We confront it every living moment of our ever-loving days.

We labor over briefs with specious “insights” that mean nothing except to the people who wrote them. We wrangle with claims from clients that are so thinly sliced that they would have to improve to be half truths. One-fourteenth's truth or one-eight’s truth would be more accurate.

We regularly present to people whose sole purpose seems to be proving how smart they are, not improving the work. They pick and preen and puff, just because they can.

We toil endlessly tweaking decks not improving work. Even tweaking as a word is bullshit. Eviscerating is more like it.

We see people get ahead who have never done anything, never built a brand, never done anything but polish turds and kiss the asses from which the turds emanated. But that's ok. They dress well and look the part.

We fall in love with new media toys that have the lastingness of a shooting star or a comet. No one dare say something like “yeah, Pinterest is cool, but is has no advertising application.” Or that 99% of all apps never get used except by the developer’s mother. Or that the new new thing is also a dumb dumb thing.

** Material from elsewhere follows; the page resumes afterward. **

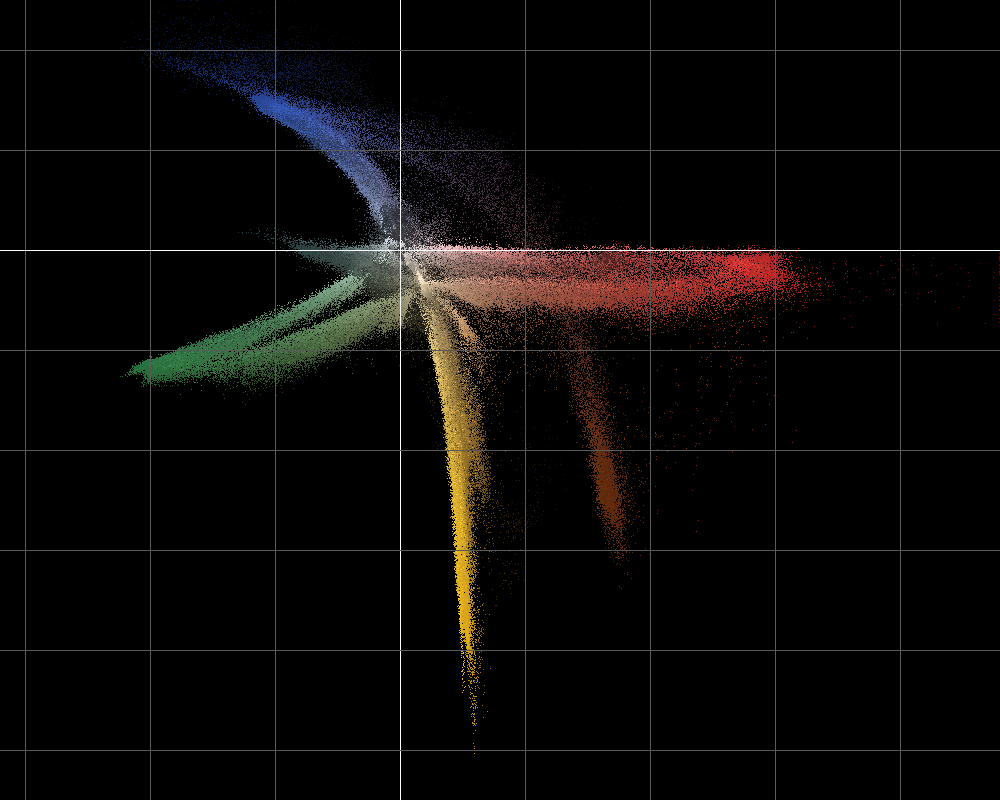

We are seduced by do-nothings who talk a lot and say nothing. We are enticed by frills and filigree and gizmos and gimmicks, forgetting everything Bernbach or Krone or Lois or Gargano said and did.


We are waist-deep and getting deeper.

We don't seek truth in our work, or meaning. We're too busy being sarcastic or ironic.

We don't even love what we do. Sincerity is something confined to greeting cards or birthdays for people we don't even like.

There's more. 

There's always more.

But none of it matters.

It's bullshit.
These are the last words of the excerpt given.